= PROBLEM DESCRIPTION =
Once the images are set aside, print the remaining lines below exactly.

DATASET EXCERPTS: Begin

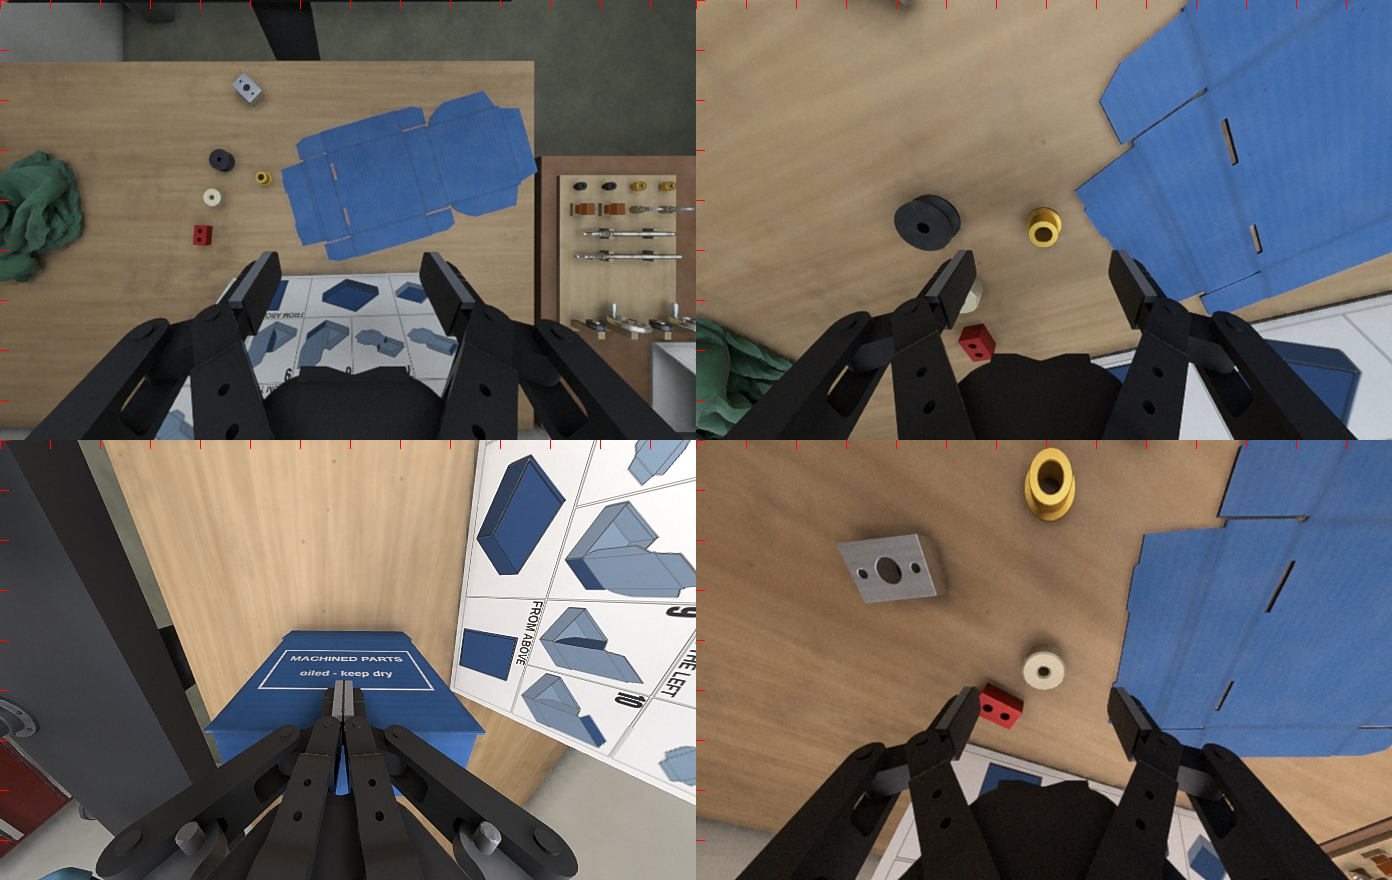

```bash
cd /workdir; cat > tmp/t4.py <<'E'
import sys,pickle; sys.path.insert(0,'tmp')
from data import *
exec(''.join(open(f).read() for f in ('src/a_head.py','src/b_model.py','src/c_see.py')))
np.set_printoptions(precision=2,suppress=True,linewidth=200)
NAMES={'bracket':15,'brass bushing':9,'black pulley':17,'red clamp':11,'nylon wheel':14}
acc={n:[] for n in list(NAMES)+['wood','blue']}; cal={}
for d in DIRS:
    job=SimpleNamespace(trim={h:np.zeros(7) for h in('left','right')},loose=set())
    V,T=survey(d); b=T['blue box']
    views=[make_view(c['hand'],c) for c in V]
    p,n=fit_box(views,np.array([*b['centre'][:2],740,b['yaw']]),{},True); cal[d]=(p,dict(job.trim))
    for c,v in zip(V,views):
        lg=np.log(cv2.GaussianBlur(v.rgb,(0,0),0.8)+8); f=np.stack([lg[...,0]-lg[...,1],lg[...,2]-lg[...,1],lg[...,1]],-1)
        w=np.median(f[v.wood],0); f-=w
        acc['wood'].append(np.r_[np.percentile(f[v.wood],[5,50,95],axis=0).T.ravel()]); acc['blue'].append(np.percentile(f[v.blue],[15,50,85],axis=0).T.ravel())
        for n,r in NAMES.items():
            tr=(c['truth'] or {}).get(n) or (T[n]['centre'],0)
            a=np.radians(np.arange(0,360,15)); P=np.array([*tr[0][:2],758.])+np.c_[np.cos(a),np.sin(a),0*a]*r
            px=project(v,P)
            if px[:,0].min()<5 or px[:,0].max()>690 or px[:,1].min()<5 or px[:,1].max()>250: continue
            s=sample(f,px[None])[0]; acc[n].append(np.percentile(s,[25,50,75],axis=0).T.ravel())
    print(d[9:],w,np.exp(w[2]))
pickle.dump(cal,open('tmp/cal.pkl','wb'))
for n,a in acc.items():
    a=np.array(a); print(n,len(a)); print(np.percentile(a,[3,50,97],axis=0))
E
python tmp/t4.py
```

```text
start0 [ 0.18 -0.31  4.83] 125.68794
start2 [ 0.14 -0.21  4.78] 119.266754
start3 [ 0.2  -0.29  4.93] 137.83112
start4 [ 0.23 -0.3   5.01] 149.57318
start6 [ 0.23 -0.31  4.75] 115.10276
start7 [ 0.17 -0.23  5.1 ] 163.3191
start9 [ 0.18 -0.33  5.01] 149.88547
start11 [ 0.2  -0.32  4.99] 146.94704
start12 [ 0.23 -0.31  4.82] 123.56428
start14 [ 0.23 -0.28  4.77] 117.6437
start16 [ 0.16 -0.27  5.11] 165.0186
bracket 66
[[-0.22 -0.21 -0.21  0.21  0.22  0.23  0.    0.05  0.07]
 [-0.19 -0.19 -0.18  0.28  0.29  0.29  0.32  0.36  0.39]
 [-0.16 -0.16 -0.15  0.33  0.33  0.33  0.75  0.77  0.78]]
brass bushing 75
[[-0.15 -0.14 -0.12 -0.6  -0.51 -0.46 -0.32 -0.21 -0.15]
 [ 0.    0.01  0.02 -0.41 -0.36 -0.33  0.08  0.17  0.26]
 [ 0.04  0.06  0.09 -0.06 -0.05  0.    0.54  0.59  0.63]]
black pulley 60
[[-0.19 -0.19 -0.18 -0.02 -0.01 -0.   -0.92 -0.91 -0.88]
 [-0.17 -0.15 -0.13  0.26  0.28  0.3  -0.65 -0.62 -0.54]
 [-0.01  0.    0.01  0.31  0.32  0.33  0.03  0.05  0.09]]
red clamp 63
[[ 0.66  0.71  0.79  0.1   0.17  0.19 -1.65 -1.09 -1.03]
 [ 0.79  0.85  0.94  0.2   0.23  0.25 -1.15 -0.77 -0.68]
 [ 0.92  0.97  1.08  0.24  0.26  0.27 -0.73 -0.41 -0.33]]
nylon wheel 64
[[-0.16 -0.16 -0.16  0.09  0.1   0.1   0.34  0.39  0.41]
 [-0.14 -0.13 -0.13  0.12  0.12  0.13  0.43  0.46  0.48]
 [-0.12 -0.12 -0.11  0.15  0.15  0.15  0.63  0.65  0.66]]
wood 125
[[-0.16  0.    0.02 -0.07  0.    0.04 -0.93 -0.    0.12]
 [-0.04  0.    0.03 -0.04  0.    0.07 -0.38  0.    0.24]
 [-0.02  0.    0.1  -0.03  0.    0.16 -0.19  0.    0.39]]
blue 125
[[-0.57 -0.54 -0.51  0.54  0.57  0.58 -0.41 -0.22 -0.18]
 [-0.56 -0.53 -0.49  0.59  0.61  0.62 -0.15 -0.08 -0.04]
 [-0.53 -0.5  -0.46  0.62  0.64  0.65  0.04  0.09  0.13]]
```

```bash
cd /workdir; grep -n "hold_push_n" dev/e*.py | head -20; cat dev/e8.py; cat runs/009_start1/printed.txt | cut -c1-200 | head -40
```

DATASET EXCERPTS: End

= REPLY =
```bash
cd /workdir; cat > tmp/t4.py <<'E'
import sys,pickle; sys.path.insert(0,'tmp')
from data import *
exec(''.join(open(f).read() for f in ('src/a_head.py','src/b_model.py','src/c_see.py')))
np.set_printoptions(precision=2,suppress=True,linewidth=200)
NAMES={'bracket':15,'brass bushing':9,'black pulley':17,'red clamp':11,'nylon wheel':14}
acc={n:[] for n in list(NAMES)+['wood','blue']}; cal={}
for d in DIRS:
    job=SimpleNamespace(trim={h:np.zeros(7) for h in('left','right')},loose=set())
    V,T=survey(d); b=T['blue box']
    views=[make_view(c['hand'],c) for c in V]
    p,n=fit_box(views,np.array([*b['centre'][:2],740,b['yaw']]),{},True); cal[d]=(p,dict(job.trim))
    for c,v in zip(V,views):
        lg=np.log(cv2.GaussianBlur(v.rgb,(0,0),0.8)+8); f=np.stack([lg[...,0]-lg[...,1],lg[...,2]-lg[...,1],lg[...,1]],-1)
        w=np.median(f[v.wood],0); f-=w
        acc['wood'].append(np.r_[np.percentile(f[v.wood],[5,50,95],axis=0).T.ravel()]); acc['blue'].append(np.percentile(f[v.blue],[15,50,85],axis=0).T.ravel())
        for n,r in NAMES.items():
            tr=(c['truth'] or {}).get(n) or (T[n]['centre'],0)
            a=np.radians(np.arange(0,360,15)); P=np.array([*tr[0][:2],758.])+np.c_[np.cos(a),np.sin(a),0*a]*r
            px=project(v,P)
            if px[:,0].min()<5 or px[:,0].max()>690 or px[:,1].min()<5 or px[:,1].max()>250: continue
            s=sample(f,px[None])[0]; acc[n].append(np.percentile(s,[25,50,75],axis=0).T.ravel())
    print(d[9:],w,np.exp(w[2]))
pickle.dump(cal,open('tmp/cal.pkl','wb'))
for n,a in acc.items():
    a=np.array(a); print(n,len(a)); print(np.percentile(a,[3,50,97],axis=0))
E
python tmp/t4.py
```

```text
start0 [ 0.18 -0.31  4.83] 125.68794
start2 [ 0.14 -0.21  4.78] 119.266754
start3 [ 0.2  -0.29  4.93] 137.83112
start4 [ 0.23 -0.3   5.01] 149.57318
start6 [ 0.23 -0.31  4.75] 115.10276
start7 [ 0.17 -0.23  5.1 ] 163.3191
start9 [ 0.18 -0.33  5.01] 149.88547
start11 [ 0.2  -0.32  4.99] 146.94704
start12 [ 0.23 -0.31  4.82] 123.56428
start14 [ 0.23 -0.28  4.77] 117.6437
start16 [ 0.16 -0.27  5.11] 165.0186
bracket 66
[[-0.22 -0.21 -0.21  0.21  0.22  0.23  0.    0.05  0.07]
 [-0.19 -0.19 -0.18  0.28  0.29  0.29  0.32  0.36  0.39]
 [-0.16 -0.16 -0.15  0.33  0.33  0.33  0.75  0.77  0.78]]
brass bushing 75
[[-0.15 -0.14 -0.12 -0.6  -0.51 -0.46 -0.32 -0.21 -0.15]
 [ 0.    0.01  0.02 -0.41 -0.36 -0.33  0.08  0.17  0.26]
 [ 0.04  0.06  0.09 -0.06 -0.05  0.    0.54  0.59  0.63]]
black pulley 60
[[-0.19 -0.19 -0.18 -0.02 -0.01 -0.   -0.92 -0.91 -0.88]
 [-0.17 -0.15 -0.13  0.26  0.28  0.3  -0.65 -0.62 -0.54]
 [-0.01  0.    0.01  0.31  0.32  0.33  0.03  0.05  0.09]]
red clamp 63
[[ 0.66  0.71  0.79  0.1   0.17  0.19 -1.65 -1.09 -1.03]
 [ 0.79  0.85  0.94  0.2   0.23  0.25 -1.15 -0.77 -0.68]
 [ 0.92  0.97  1.08  0.24  0.26  0.27 -0.73 -0.41 -0.33]]
nylon wheel 64
[[-0.16 -0.16 -0.16  0.09  0.1   0.1   0.34  0.39  0.41]
 [-0.14 -0.13 -0.13  0.12  0.12  0.13  0.43  0.46  0.48]
 [-0.12 -0.12 -0.11  0.15  0.15  0.15  0.63  0.65  0.66]]
wood 125
[[-0.16  0.    0.02 -0.07  0.    0.04 -0.93 -0.    0.12]
 [-0.04  0.    0.03 -0.04  0.    0.07 -0.38  0.    0.24]
 [-0.02  0.    0.1  -0.03  0.    0.16 -0.19  0.    0.39]]
blue 125
[[-0.57 -0.54 -0.51  0.54  0.57  0.58 -0.41 -0.22 -0.18]
 [-0.56 -0.53 -0.49  0.59  0.61  0.62 -0.15 -0.08 -0.04]
 [-0.53 -0.5  -0.46  0.62  0.64  0.65  0.04  0.09  0.13]]
```

```bash
cd /workdir; grep -n "hold_push_n" dev/e*.py | head -20; cat dev/e8.py; cat runs/009_start1/printed.txt | cut -c1-200 | head -40
```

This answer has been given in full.